Born in Yamanaka, Enuma District (today’s Kaga City), Ishikawa Prefecture, Hyakuhō (also rendered as Hyappō in a recent exhibition poster) was adopted into the Hirota family at the age of three. After graduating from Ishikawa Normal School (now part of Kanazawa University), he initially pursued a career in education, resigning in 1911 to devote himself fully to painting. Following his move to Kyoto, he studied Nihonga (neo-nativist painting) under Kishinami Ryōkei and soon thereafter became an uchideshi (live-in pupil) of Takeuchi Seihō, a towering presence in Kyoto’s early twentieth-century art world. That same year marked a decisive breakthrough, when his painting Umaya (The Stable)—a naturalistic depiction of horses, now lost—was accepted into the Fifth Bunten national exhibition. The work received a Minister of Education’s Commendation and was acquired by the Imperial Household Agency, securing Hyakuhō’s reputation at a critical moment in his career.

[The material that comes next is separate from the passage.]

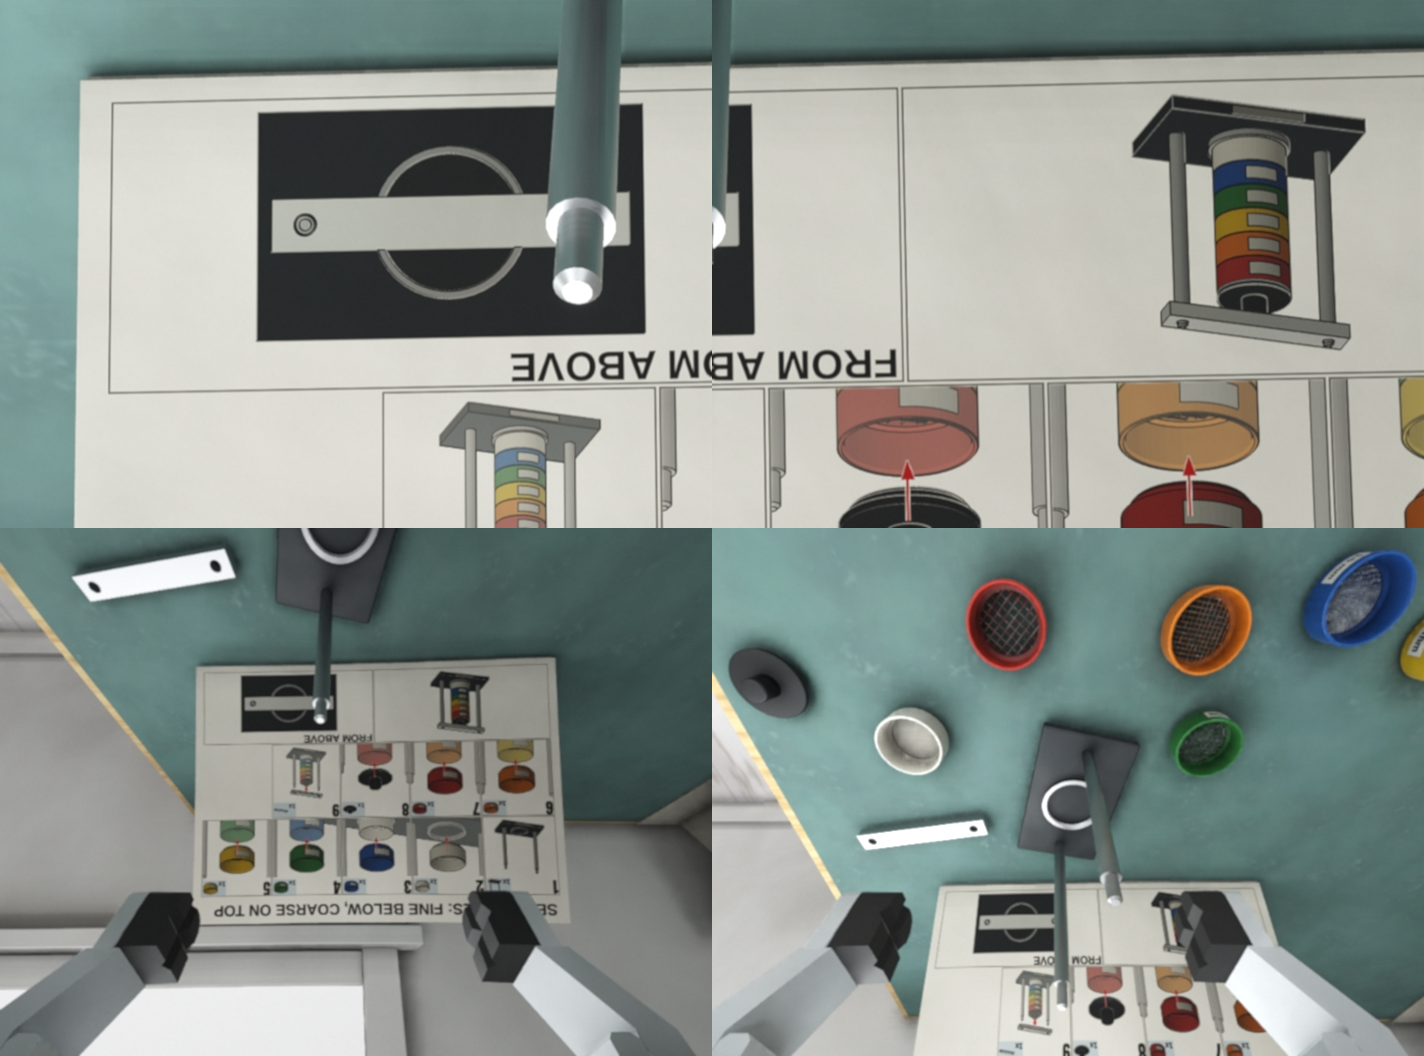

Hyakuhō continued to exhibit annually at the Bunten through 1916. In the years that followed, however, he joined many like-minded artists in withdrawing from the increasingly bureaucratic official exhibition system after its reorganization, becoming a founding member of the Nihon Jiyū Gadan (Japan Free Art Association). A formative trip to Europe in 1922 further sharpened his interest in expanding the expressive possibilities of Nihonga while remaining grounded in its materials and techniques. Throughout his life, he maintained close ties to the artistic circles of his native Ishikawa Prefecture, culminating in 1936 with the execution of a celebrated large-scale dragon painting on the ceiling of Reitaku Hall in Kanazawa’s renowned Kenrokuen Garden.
A retrospective exhibition of Hyakuhō’s work, subtitled Dentō o koete (Transcending Tradition), was presented at the Kaga City Art Museum in the summer of 2025 to commemorate the seventieth anniversary of the artist’s death. Although no accompanying catalogue was published, an informal online record conveys the breadth of his practice.1 Predominantly drawn from local collections, the exhibition included naturalistic animal studies; a two-panel folding screen depicting young peasant women at work—a favored subject in painting of the 1920s and 1930s; a meticulously brushed portrait of a standing maiko (young female entertainer); and a scroll of peacocks recalling the work of fellow Kanazawa native Ishizaki Kōyō, whose Vying Peacocks screens (circa 1929, now in the Nelson Atkins Museum of Art) caused a sensation when shown at Thomsen Gallery in 1913. Also featured was a pair of six-panel, gold-leaf screens depicting Chinese boys and a hanaguruma (a cart laden with blossoms). While the screens’ finely articulated detail seems to echo the patient intricacy seen in the present scroll, they lack its naturalism and subtle chromatic modulation.